It’s impossible, really, to look at the stunning new images unveiled last week from the James Webb Space Telescope and not imagine: What’s out there?
What’s out there, amid the swirling gas clouds and pinpoints of light we can now see in full color, originating from billions of light-years out in space?
What’s out there, in those other galaxies far, far away?
And how did what’s out there — and maybe, who’s out there — come to be, all those billions of years ago after the Big Bang?
Even non-astronomers can appreciate the astonishing beauty of the images NASA rolled out to the public last Tuesday, a day after President Joe Biden gave the nation a sneak peak of the very first photo showing a galaxy cluster called SMACS 0723.
“We can see possibilities no one has ever seen before,” Biden said, and you could almost hear the theme music from the original Star Trek swelling in the background as he spoke. “We can go places no one has ever gone before.”
“These images, including the deepest infrared view of our universe that has ever been taken, show us how Webb will help to uncover the answers to questions we don’t even yet know to ask,” NASA Administrator Bill Nelson said in a statement. “Questions that will help us better understand our universe and humanity’s place within it.”
Take a moment to look at the images ( at https://www.nasa.gov/webbfirstimages ) and anticipate more to come. They’re worth celebrating in their own right, and as a welcome antidote to the relentless bad news we hear every day about gun violence, rising inflation, BA.5, government corruption and more.
We ought to celebrate, too, the hard work of every scientist, engineer and technician who was involved in designing, building and launching Webb so that these images could be possible. That the Webb telescope made its million-mile journey to successfully orbit our sun — in working order — is a testament to what’s possible through science.
Want an idea of the telescope’s complexity?

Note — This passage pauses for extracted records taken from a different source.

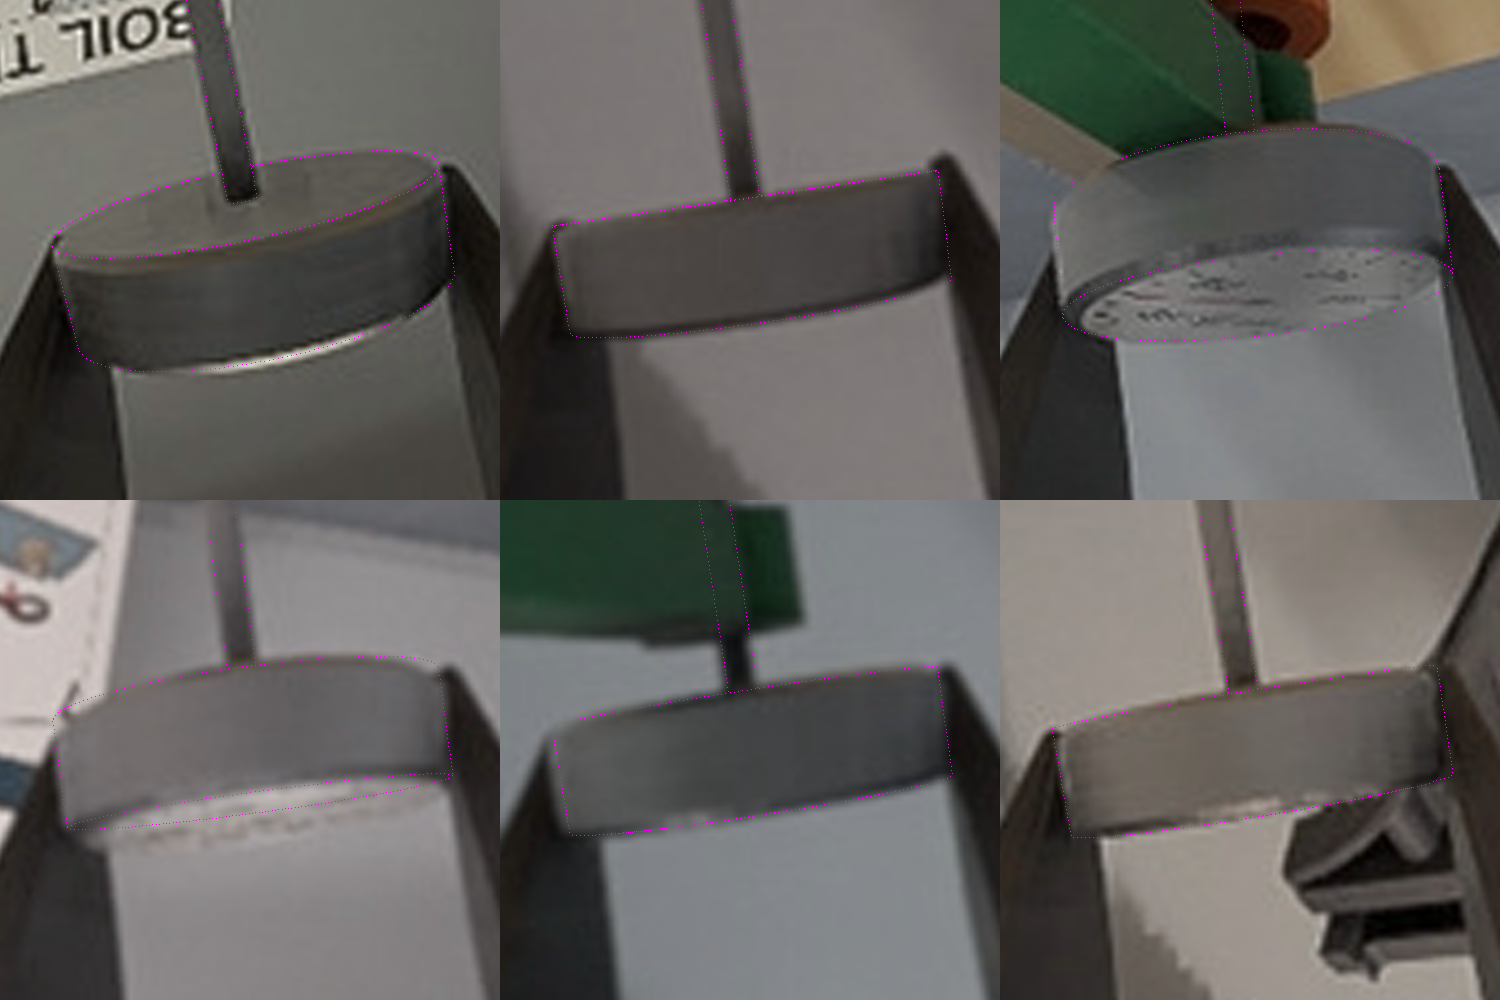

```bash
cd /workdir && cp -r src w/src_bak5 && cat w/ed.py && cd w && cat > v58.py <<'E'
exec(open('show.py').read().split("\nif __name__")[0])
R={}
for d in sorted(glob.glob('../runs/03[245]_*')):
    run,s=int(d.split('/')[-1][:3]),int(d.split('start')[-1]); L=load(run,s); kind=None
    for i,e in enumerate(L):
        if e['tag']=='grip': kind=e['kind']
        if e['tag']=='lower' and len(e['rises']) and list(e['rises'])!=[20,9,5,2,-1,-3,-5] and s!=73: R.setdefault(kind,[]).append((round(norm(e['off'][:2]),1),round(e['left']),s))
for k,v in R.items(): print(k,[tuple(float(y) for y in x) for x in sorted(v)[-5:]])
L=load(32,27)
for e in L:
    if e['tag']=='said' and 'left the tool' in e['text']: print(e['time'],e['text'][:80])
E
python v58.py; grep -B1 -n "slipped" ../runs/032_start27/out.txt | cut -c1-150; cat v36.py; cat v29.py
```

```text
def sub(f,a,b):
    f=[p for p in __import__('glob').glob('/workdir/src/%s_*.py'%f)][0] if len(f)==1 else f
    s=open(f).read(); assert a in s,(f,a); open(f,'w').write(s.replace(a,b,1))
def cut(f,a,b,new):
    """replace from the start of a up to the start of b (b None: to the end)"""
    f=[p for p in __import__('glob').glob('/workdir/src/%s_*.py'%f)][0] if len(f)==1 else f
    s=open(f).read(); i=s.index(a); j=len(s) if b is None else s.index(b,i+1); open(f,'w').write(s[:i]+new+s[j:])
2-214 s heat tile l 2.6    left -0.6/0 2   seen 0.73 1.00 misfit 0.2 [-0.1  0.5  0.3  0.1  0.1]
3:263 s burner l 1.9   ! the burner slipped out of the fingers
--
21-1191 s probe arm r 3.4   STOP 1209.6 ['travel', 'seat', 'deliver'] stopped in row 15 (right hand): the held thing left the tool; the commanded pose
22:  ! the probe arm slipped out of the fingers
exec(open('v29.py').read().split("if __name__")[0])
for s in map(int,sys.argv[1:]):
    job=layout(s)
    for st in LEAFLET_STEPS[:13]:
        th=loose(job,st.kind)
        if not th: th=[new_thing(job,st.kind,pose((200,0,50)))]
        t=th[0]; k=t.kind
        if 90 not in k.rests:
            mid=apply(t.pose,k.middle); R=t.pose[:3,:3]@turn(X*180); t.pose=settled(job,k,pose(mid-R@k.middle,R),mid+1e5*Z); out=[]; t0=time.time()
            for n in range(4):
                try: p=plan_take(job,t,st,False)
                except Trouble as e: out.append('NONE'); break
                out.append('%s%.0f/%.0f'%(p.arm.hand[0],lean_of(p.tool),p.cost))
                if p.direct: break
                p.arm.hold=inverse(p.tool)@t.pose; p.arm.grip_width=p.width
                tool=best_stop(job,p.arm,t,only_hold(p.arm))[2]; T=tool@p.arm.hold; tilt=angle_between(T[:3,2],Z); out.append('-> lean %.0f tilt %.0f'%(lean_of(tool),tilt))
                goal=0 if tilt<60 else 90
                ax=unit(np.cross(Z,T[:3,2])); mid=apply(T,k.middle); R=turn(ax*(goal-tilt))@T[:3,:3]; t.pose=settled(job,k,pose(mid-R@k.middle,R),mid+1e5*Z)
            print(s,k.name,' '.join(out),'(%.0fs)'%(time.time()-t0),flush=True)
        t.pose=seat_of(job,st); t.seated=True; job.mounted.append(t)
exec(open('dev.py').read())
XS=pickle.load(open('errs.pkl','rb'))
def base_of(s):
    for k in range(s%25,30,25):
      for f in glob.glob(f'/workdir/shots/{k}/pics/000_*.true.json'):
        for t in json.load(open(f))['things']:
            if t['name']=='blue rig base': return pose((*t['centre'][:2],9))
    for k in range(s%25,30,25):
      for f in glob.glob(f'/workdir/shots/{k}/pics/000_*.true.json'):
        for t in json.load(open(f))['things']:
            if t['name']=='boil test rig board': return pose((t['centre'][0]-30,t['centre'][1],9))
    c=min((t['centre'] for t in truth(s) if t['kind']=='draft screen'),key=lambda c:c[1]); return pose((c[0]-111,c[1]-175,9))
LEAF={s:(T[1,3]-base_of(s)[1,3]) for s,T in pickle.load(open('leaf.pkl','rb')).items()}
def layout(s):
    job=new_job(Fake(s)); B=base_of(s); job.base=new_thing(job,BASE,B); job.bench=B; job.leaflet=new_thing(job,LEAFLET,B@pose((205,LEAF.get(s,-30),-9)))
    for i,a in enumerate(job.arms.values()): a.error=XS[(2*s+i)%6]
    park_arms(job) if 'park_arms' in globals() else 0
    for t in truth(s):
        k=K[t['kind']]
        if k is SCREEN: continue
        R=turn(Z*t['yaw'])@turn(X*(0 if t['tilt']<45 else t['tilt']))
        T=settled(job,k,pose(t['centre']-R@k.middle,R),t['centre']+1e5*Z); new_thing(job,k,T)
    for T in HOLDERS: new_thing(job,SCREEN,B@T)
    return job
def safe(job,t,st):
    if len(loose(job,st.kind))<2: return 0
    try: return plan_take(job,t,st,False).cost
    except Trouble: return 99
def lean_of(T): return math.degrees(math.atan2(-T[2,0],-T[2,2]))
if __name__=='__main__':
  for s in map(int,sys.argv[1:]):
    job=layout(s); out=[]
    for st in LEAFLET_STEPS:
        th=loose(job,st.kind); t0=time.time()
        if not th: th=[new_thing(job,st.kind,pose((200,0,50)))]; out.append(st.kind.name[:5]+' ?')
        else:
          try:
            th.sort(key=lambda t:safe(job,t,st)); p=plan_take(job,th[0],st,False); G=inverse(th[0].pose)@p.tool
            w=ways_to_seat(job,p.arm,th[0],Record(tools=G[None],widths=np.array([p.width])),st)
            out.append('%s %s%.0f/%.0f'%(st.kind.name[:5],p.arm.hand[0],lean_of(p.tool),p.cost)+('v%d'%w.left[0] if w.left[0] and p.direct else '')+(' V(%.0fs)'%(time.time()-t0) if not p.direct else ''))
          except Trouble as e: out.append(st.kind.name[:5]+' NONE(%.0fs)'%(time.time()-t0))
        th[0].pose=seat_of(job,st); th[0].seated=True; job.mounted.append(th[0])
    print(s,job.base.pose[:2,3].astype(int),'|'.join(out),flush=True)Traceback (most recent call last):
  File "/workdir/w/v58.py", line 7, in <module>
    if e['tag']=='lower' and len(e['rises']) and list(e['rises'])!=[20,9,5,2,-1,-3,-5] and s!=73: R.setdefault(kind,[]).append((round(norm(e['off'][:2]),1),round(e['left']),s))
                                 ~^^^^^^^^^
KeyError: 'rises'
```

Its primary mirror has 18 separate segments that had to unfold and adjust, automatically, after the telescope’s launch. Its sunshield is the size of a tennis court, made up of five layers of material that have to reduce the heat from the sun — remember, the telescope orbits the sun — a million times.
No wonder Jane Rigby, NASA’s operations project scientist, recalled Tuesday what she said to herself upon seeing the first images: “I had the very emotional reaction of ‘Oh my goodness, it works.’ And it works better than we thought.”
There’s a lesson in that for every science-denier out there.
“The telescope works, and it works brilliantly,” University of Chicago astronomy professor Jacob Bean told the Sun-Times’ Mitch Dudek last week. “Our knowledge about the universe is about to take a giant leap forward.”
A place in line for Chicago scientists
Bean is one of several Chicago-area scientists who have been awarded time to use Webb for their research projects. Bean is a co-leader of a team of about 150 scientists who are studying exoplanets — planets that orbit stars outside of our own solar system.
Their goal: to look for clues about the composition of these exoplanets, how cold or warm they are, and whether they are habitable.
“Theoretical calculations suggest that there are around 300 million potentially habitable planets in the Milky Way galaxy alone and several habitable Earth-sized planets within only 30 light-years of Earth — essentially humanity’s galactic neighbors,” as University of Arizona astronomy professors Chris Impey and Daniel Apai wrote in a recent essay “So far, astronomers have discovered over 5,000 exoplanets, including hundreds of potentially habitable ones.”
Webb wasn’t designed specifically to search for signs of life elsewhere in the universe, but it is able to scrutinize a few of the nearest potentially habitable worlds, as Impey and Apai explain. Future powerful telescopes will be better able to detect biosignatures that are a sign of potential life.
Thanks to Webb, scientists will be able to tell us far more about the universe and how it came into being.
And maybe put us a small step closer to finally answering the biggest question of all: Are we alone?